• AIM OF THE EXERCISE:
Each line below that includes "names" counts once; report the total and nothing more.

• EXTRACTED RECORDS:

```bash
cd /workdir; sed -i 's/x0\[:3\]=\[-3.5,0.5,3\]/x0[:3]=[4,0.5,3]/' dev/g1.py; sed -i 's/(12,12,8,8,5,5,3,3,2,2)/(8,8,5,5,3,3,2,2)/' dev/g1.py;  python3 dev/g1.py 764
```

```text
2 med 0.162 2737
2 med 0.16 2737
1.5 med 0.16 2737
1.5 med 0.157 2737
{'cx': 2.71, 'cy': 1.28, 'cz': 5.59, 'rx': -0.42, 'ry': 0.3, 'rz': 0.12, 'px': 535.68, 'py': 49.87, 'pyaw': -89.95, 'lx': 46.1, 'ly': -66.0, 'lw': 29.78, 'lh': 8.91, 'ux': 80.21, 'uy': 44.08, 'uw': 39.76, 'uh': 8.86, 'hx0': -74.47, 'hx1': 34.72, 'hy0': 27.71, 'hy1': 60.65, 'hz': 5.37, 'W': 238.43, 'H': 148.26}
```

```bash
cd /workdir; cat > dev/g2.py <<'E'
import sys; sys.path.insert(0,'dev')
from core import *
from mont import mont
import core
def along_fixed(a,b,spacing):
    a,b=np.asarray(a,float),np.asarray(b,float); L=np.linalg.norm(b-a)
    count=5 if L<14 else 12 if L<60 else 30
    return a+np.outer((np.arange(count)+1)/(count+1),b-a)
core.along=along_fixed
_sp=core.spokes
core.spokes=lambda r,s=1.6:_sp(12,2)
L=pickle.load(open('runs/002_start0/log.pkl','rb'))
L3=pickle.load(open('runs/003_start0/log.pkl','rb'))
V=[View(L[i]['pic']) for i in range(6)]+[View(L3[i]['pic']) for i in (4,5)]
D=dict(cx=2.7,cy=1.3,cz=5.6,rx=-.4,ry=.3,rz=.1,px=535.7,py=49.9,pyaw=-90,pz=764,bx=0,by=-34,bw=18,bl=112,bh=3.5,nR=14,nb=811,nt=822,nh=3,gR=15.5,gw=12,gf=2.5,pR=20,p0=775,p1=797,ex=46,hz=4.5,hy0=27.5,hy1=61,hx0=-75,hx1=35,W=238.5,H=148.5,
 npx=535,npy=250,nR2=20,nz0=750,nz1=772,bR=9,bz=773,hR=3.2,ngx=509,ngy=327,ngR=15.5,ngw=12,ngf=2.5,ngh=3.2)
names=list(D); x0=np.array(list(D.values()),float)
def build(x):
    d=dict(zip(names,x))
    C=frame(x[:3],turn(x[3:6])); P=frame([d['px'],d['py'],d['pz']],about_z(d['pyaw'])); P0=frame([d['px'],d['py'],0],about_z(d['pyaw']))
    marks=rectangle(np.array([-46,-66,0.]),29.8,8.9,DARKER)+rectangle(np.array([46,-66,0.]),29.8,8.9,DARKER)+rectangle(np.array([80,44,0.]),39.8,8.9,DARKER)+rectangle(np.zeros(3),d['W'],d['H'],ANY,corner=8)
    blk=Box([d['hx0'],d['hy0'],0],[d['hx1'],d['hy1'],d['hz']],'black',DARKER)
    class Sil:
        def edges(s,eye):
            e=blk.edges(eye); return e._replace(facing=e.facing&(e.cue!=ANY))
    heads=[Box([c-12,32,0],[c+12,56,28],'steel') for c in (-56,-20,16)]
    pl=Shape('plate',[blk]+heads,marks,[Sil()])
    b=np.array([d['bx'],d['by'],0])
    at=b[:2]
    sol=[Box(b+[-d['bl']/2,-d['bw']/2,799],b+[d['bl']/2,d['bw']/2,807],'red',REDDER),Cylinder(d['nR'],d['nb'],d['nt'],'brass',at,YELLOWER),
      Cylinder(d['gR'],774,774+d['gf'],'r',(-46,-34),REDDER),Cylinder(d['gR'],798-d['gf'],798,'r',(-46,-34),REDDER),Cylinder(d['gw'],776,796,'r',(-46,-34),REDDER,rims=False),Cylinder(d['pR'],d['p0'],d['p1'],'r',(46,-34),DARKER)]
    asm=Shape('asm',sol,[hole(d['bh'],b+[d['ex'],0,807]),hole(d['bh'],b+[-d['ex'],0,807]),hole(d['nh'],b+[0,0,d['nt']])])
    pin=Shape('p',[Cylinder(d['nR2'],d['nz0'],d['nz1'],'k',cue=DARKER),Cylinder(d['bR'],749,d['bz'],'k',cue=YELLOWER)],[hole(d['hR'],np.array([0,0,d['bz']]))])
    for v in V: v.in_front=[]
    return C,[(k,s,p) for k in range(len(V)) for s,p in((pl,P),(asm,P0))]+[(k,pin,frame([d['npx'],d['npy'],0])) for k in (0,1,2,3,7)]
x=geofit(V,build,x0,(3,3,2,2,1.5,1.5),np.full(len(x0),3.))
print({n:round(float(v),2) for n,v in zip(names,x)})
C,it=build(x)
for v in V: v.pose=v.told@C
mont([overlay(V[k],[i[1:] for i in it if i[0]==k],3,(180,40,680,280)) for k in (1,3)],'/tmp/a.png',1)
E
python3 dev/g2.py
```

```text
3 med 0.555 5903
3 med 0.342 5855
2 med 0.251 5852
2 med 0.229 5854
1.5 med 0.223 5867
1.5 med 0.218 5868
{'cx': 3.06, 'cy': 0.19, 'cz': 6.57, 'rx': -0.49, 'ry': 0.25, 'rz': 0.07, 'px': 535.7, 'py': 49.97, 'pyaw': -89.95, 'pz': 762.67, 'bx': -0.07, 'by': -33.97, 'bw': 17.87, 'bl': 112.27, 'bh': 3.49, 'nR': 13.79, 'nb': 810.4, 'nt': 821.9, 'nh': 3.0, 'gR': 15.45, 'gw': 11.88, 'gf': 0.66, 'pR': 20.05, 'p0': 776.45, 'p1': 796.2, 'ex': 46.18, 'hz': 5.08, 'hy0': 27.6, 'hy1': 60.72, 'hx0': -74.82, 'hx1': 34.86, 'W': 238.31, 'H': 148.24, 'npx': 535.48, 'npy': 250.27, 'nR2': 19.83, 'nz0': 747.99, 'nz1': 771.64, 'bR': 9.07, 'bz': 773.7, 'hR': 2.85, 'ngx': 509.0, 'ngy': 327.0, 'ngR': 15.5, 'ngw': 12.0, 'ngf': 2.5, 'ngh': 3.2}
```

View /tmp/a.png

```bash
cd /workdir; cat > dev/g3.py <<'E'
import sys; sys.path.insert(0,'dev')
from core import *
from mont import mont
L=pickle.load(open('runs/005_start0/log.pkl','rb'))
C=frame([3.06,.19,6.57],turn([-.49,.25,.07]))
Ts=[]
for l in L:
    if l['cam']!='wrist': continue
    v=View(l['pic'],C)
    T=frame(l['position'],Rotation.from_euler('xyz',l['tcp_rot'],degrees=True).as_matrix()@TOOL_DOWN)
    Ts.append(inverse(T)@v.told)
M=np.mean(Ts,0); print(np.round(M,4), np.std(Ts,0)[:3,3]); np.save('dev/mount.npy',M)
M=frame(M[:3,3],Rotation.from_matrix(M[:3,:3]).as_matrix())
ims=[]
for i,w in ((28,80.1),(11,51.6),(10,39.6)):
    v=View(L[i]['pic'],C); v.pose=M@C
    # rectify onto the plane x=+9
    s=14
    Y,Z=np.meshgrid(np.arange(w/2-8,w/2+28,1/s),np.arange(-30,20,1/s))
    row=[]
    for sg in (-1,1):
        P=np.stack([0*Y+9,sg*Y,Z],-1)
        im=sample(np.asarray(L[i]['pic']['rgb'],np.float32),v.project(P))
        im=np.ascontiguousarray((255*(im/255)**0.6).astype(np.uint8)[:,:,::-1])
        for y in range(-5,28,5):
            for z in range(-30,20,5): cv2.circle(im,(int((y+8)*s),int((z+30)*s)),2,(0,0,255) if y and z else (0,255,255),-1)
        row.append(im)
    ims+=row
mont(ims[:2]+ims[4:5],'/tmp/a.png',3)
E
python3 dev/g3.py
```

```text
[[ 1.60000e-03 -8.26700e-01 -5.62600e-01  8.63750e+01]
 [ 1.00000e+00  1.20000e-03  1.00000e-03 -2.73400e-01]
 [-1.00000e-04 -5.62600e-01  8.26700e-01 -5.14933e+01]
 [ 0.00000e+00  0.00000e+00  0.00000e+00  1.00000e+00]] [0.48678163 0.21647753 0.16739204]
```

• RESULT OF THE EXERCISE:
3